The Road Less Travelled by M. Scott Peck


Canst thou not minister to a mind diseas’d;

Pluck from the memory a rooted sorrow;

Raze out the written troubles of the brain;

And with some sweet oblivious antidote

Cleanse the stuff’d bosom of that perilous stuff

Which weighs upon the heart?


Therein the patient

Must minister to himself.

 ( From the play Macbeth by William Shakespeare)

The Road less travelled is a self help book.

Well dear reader, if you got a smirk after reading that last sentence; no one really blame you.

In fact  it is possible to make an argument against the phrase “self help” itself. It is not exactly self help when you are doing what someone else (a guru or author a self help book) tells you to do. Particularly when you have paid him, so you can help yourself. Why the price then? (in this case the price of the book).

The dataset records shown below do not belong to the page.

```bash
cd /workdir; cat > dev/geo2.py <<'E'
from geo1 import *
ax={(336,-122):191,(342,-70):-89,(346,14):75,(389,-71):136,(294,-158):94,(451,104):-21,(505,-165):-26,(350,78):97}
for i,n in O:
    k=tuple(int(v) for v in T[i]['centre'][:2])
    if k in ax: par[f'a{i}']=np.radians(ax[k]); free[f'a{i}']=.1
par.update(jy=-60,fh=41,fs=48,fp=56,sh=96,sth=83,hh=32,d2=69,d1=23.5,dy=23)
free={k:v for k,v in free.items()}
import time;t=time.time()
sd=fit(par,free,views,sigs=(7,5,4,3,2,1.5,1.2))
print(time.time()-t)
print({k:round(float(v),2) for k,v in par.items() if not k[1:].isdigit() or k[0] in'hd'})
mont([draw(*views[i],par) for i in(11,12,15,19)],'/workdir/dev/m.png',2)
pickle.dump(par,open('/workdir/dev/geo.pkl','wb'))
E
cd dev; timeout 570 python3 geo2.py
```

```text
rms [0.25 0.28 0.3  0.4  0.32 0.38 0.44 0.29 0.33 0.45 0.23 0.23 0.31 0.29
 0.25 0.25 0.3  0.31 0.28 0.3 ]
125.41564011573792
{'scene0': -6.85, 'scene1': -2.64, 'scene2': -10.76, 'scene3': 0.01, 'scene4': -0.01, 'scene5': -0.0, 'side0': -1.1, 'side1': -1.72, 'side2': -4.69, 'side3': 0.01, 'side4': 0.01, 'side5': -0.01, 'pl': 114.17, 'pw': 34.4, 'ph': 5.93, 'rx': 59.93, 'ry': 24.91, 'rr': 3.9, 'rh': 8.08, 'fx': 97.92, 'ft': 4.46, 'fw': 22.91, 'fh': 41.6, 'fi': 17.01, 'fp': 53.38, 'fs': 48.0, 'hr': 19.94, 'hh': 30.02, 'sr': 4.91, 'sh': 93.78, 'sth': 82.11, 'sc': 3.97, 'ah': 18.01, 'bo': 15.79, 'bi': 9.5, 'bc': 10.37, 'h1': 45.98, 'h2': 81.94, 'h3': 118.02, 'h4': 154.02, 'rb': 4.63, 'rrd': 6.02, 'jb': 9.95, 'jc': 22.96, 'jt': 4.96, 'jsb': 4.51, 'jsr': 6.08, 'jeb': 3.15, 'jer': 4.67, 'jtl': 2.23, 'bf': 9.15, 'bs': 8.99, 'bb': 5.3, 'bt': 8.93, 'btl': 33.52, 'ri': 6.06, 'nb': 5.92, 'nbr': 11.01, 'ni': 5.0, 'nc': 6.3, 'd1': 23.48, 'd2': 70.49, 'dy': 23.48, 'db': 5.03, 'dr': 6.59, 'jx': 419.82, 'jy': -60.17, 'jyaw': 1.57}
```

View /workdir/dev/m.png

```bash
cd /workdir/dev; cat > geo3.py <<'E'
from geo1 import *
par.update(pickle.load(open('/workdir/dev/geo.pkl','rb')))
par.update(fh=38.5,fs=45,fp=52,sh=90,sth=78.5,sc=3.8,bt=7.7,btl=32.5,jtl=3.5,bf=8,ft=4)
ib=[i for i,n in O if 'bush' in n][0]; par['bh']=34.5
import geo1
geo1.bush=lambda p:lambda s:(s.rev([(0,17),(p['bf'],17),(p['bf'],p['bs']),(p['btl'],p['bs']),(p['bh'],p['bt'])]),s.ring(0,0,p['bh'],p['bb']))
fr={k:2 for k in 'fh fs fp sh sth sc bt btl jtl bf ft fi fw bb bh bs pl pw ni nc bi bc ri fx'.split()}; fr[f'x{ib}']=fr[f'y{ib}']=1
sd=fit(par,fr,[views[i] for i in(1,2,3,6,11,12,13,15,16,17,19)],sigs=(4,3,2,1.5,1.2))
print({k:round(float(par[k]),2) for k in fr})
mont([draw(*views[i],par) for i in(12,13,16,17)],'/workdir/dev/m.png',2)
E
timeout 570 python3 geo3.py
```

Here in lies the first lesson. It is alright to seek “self help” by consulting a guru. A genuine guru (or consultant) lets you know that he cannot solve your problems. In such matters you must minister yourself. And to his credit M. Scott Peck lets the reader know that ultimately he has to help himself.

This book does have a lot of merit. So let us go through the preaching one section at a time. In the first section the author talks about discipline. And by discipline he means delay of gratification. To succeed in life you should let go of temporary or ephemeral pleasures. The simplest way to understand is investing. Investing is nothing but letting go of present consumption for a more financially secured future. Another easy way to understand the concept is pizza and weight gain. As they say – once on the lips, forever on the hips. Easy lesson, nothing controversial here, behavioural psychologists recommend the same.

Then he talks about love. This was my favourite part of the book. Like a true iconoclast M. Scott Peck blasts most people’s notion of love.

If you love someone as he fits into your scheme of things, then you don’t really love that person. If you are in a giddy “falling in love” phase where you think that only that other special person matters in the whole world, then the news for you is that such a phase is not going to last. Real love is when one person helps the other person grow mentally (or so says the writer). I am not able to sum this part up with succinct examples but let me say I found myself agreeing with almost everything in the book so far.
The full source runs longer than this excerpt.